Per cominciare, la vita culturale risulta meno imbrigliata di quanto si immagini. Massimo Siragusa (Catania, 1958) osserva spazi differenti ma accomunati dall’offrirsi ad accogliere l’avventore, nel rispetto della dimensione umana, che promana persino quando sono deserti. Biblioteche e librerie, teatri e musei, si caratterizzano per un ordine sereno, candido, a volte addirittura foriero di meraviglia. In perfetta concordanza con quanto invita a fare Ermanno Olmi: ignorare l’aspetto citazionista ed istituzionale della cultura per recuperare uno sguardo innocente, indifferente al già detto.
Insolita è anche la visione che Stefano De Luigi (Colonia, 1964) dà del celebrato settore dell’alta moda meneghina. Non è la stereotipata identità aggressiva e corrosiva che passeggia lungo le passerelle, quanto un sottile gioco di maschere, identità evanescenti e corpi bellissimi percepiti solo di riflesso. Un lato nascosto, fragile e delicatissimo, di un mondo altrimenti sempre illuminato.
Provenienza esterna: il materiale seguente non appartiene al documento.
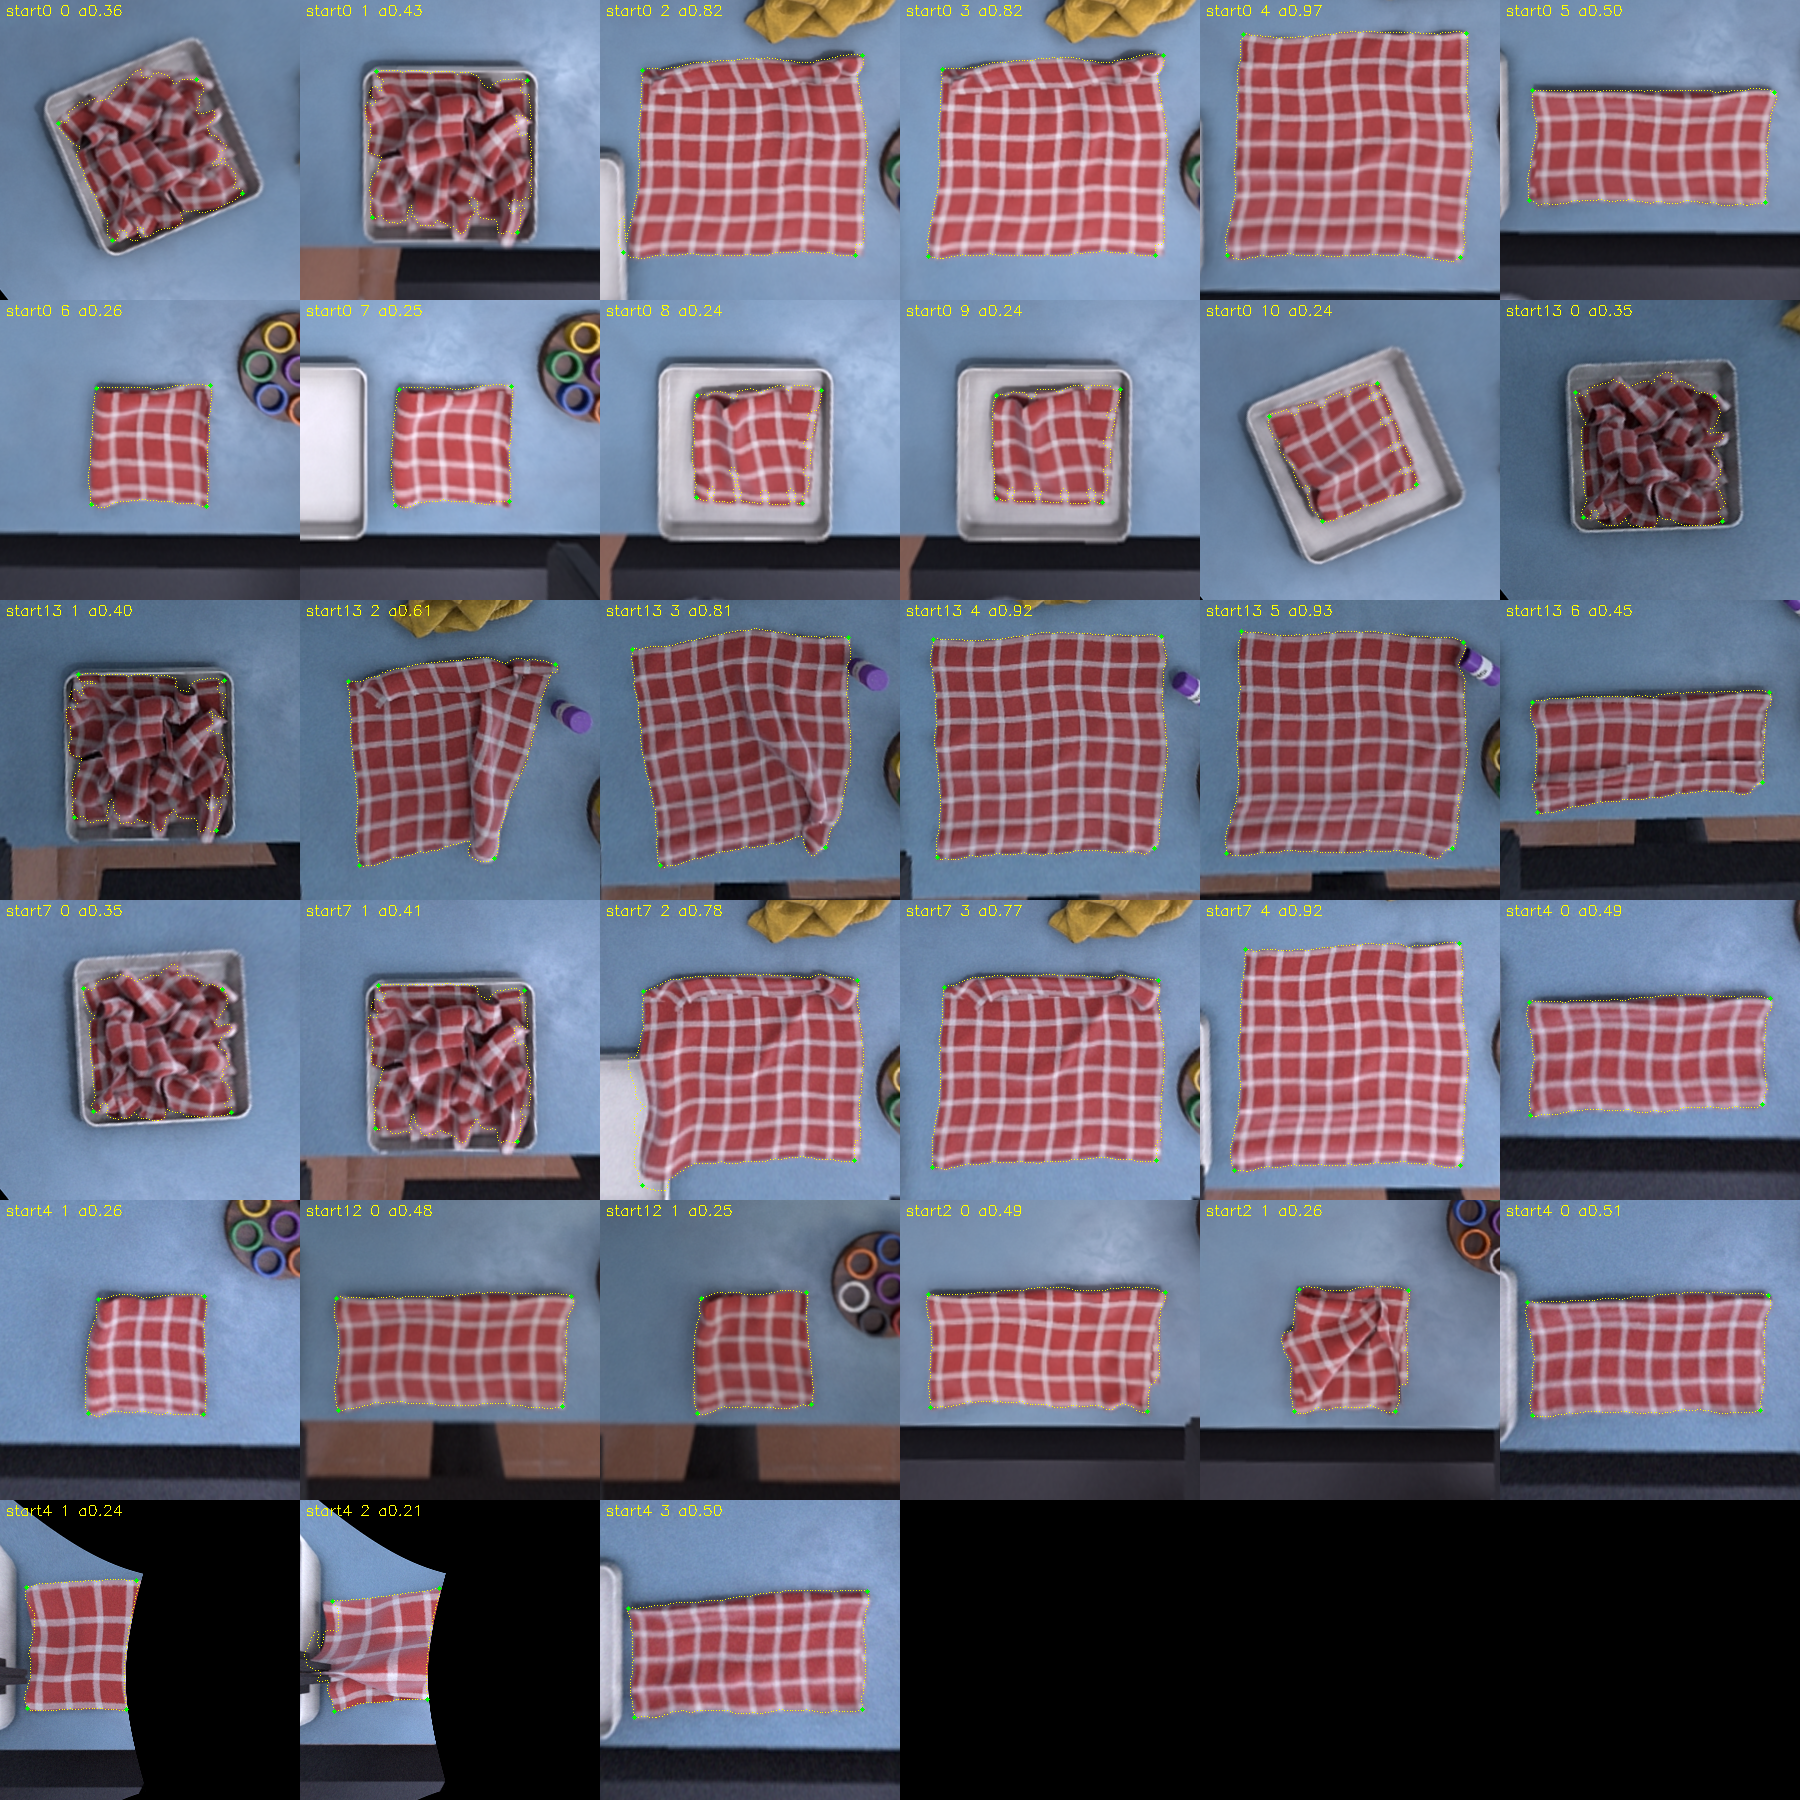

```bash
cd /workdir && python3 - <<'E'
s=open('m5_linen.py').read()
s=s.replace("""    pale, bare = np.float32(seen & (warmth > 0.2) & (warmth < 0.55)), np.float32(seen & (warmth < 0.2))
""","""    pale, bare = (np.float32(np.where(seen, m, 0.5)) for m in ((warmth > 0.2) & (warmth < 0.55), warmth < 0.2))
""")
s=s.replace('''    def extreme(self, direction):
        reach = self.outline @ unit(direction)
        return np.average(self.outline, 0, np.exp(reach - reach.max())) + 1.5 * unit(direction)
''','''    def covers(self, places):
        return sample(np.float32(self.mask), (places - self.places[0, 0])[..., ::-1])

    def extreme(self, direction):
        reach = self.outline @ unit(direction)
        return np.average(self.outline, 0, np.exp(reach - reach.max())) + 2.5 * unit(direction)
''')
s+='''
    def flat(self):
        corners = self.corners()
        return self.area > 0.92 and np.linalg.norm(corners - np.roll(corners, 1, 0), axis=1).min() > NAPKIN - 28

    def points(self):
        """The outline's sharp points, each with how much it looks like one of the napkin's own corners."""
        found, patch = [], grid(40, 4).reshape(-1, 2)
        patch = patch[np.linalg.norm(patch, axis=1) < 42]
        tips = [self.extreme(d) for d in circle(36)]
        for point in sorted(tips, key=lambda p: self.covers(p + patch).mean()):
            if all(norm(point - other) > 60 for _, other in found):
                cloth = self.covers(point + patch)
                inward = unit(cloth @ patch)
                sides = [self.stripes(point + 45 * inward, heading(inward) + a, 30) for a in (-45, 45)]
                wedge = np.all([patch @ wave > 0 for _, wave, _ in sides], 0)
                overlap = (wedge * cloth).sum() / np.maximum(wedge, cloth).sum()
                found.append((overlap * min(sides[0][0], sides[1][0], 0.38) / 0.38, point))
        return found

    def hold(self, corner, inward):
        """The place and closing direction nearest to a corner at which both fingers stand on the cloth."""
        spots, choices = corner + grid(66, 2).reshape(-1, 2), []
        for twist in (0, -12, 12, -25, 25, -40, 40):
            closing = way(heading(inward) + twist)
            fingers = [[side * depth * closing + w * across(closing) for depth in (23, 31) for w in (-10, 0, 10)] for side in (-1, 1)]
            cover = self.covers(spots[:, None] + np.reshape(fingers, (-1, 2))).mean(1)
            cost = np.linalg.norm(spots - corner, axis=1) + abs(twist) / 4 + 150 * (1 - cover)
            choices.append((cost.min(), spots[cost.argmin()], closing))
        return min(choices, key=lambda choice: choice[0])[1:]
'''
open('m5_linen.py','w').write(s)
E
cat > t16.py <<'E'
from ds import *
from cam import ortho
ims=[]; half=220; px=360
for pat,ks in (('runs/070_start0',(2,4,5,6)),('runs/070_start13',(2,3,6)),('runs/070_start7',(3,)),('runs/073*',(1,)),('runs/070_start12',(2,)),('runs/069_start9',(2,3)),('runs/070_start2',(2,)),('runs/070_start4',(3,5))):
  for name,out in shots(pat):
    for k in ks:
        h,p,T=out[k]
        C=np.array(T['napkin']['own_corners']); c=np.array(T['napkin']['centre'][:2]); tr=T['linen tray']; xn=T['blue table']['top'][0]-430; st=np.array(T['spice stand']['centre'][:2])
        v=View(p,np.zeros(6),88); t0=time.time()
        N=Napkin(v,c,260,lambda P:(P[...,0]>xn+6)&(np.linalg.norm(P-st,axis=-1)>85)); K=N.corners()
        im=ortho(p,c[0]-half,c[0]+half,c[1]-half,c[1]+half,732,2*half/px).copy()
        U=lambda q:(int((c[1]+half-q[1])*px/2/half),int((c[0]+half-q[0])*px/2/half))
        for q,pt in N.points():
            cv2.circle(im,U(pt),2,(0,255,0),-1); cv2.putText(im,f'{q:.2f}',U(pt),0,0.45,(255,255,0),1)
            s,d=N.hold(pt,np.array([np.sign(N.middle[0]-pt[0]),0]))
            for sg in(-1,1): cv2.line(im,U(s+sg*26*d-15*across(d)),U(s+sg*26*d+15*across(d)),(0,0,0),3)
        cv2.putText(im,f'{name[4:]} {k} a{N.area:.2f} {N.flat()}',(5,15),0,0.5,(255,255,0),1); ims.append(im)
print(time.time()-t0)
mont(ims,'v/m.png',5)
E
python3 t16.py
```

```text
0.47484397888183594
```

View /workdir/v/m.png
Emerge una consonanza con la realtà giovanile osservata da Alex Majoli (Ravenna, 1971), un disagio nel non saper collocare l’ultima generazione attraverso connotazioni ambientali, mentre affiorano gesti e volti autonomi, proiettati in una dimensione slegata, onirica ed introspettiva. La città è invisibile, un alone scuro attorno alla visuale circoscritta del giovane, che percepisce la propria presenza hic et nunc come accidentale.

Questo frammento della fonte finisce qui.